The story of debit’s dominance in the wake of the pandemic has been widely reported. Consumers concerned for their financial future developed a sudden and strong preference for the surety of debit spending and a distaste for debt.
But forthcoming data from PYMNTS and Elan demonstrates that the conventional wisdom over the last year about debit’s growing dominance may be starting to shift once again. According to the data, 41 percent of consumers prefer credit cards to pay online, making it the most commonly used payment method, and 28 percent of them have increased their online usage of credit cards since the pandemic.
Moreover, how consumers pay online is in flux. Debit and credit cards — as well as digital wallets — have seen net increases in use since the pandemic began, yet at least 10 percent of the users of each of these payment methods report using them less frequently.
It’s all indicative of consumers reconsidering their needs end to end, particularly when it comes to transacting online, Elan Senior Vice President and Head of Credit Card Product Development Chris Roncari noted in a conversation with PYMNTS and BECU Chief Credit Officer Shahzad Kazi.
“There’s a group of debit users who have already switched payment methods,” Roncari said. “We’ve seen that in the study — they’ve switched to credit and mobile wallets. And there’s a group of debit card holders who I think will continue to move away from debit and toward other payment methods. Consumers’ needs change over time, and products change over time. And we are seeing the utility of some of these alternate payment methods increasing.”
Although as Kazi noted, utility is something of a slippery concept in the modern financial services landscape because it means different things for different consumers. Affluent consumers making a lot of big-ticket purchases are more likely to be engaged by rewards offerings — their creativity, applicability and depth of value being primary considerations when choosing a wallet credit product.
Middle- and low-income consumers who are more likely to run a revolving balance are usually much more dialed into the annual percentage rate (APR) on the card and where the best value on credit is being delivered. It’s not so much about the right offer, Kazi noted, so much as it is about making the offer right for the specific customer.
“Essentially, it’s a matter of choices,” he said. “We like to give our members the choice versus steering them in one direction or the other. We offer the options, so they can pick and choose a product they feel comfortable with and use it to their best advantage.”

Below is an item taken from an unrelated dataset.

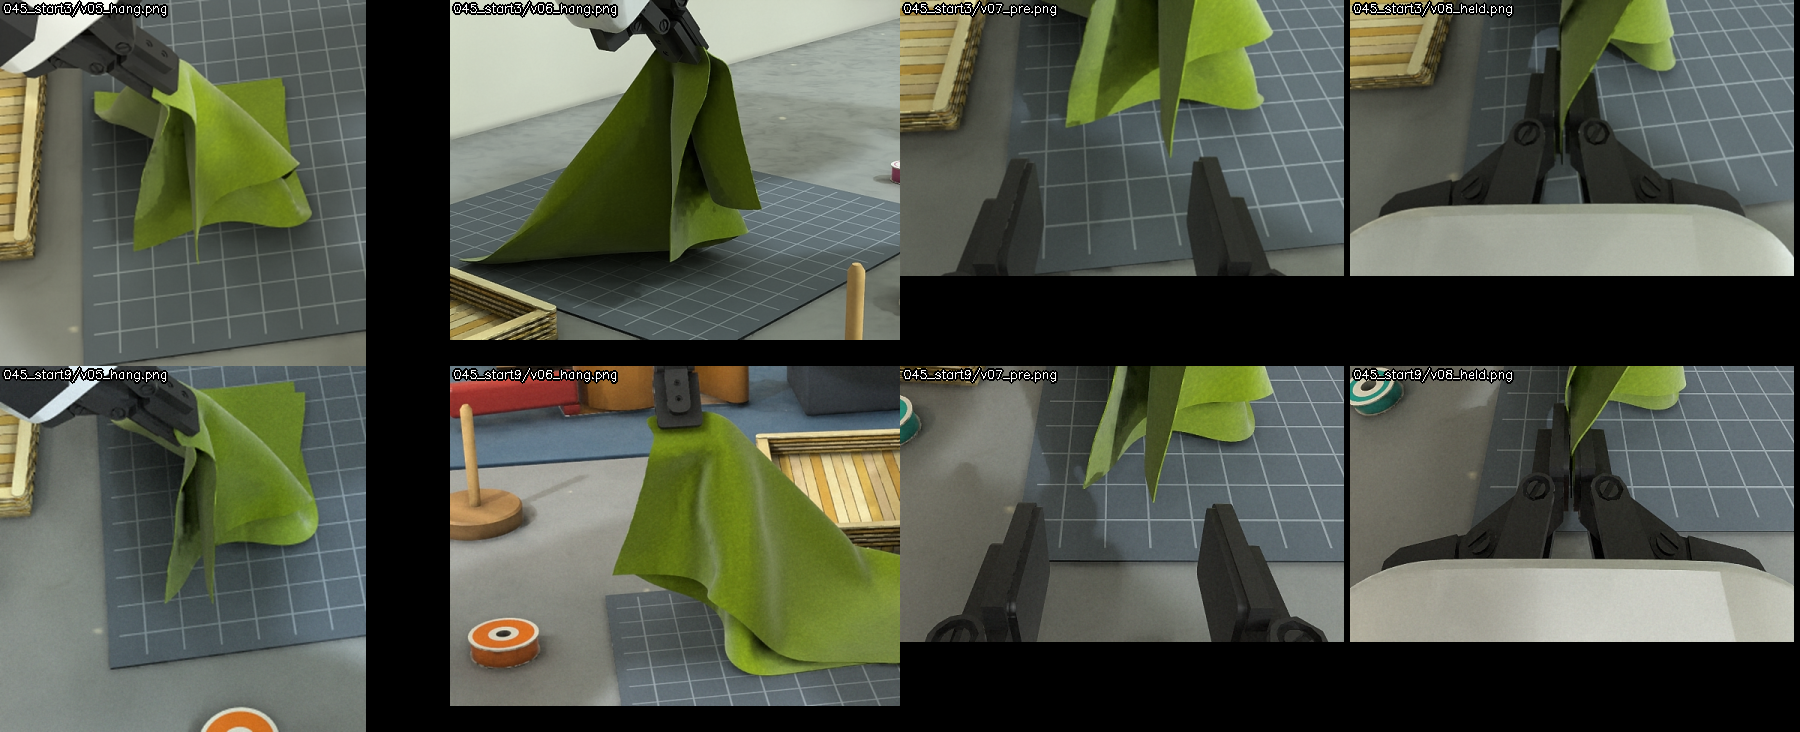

The inclination is to think more widely and to find the right product for the right consumer instead of simply trying to build a right product for everyone. As Roncari noted, the data is increasingly demonstrating that what we’ve understood as the “right” set of financial services for consumers is ever shifting and updating.
When looking at things like installment lending products, for example, they are suddenly everywhere in the market and are looking like a solution that will become a core feature in consumer financial offerings.
Rewards are also becoming an increasingly innovative zone, he pointed out, as more firms are realizing that simply throwing some points at customers isn’t enough of a compelling value proposition.
“Programs are using artificial intelligence to maximize rewards based on actual spend patterns,” Roncari said. “And on the redemption side, there are a lot of interesting things happening to create the ability to provide greater utility for points or cash. It used to be enough to just allow points to be cashed in for cash back, statement credits, merchandise or travel gift cards.
“Now, we’re starting to see additional redemption options for charities and social causes, the ability to use points to pay down student loan debt, potentially pay your rent or your mortgage, or even to redeem points for cryptocurrency like bitcoin.”
The point, he said, is to give rewards holders the flexibility to put them to the use of their choice because providing for consumer choice and customization is ultimately the path forward for financial services. As Roncari and Kazi agreed, the end game — for both the consumer and the financial institution — is ease and simplicity in choice. And the specific choice isn’t necessarily the most important point; credit, debit and mobile wallet will all speak differently to different consumer groups at any given moment.
The path isn’t trying to build to one right answer, but to build widely enough, and with enough choice embedded that the customer can be the essential driver of their own financial services adventure.
“As members become more and more aware of what is out there, then clearly their expectations rise, and that’s what we strive to meet,” Kazi said. “We have to be ahead of that curve and be there before the member actually starts asking for something. So, we try and make sure that we’re abreast of what’s going on, and we try to exceed expectations before we actually see that demand.”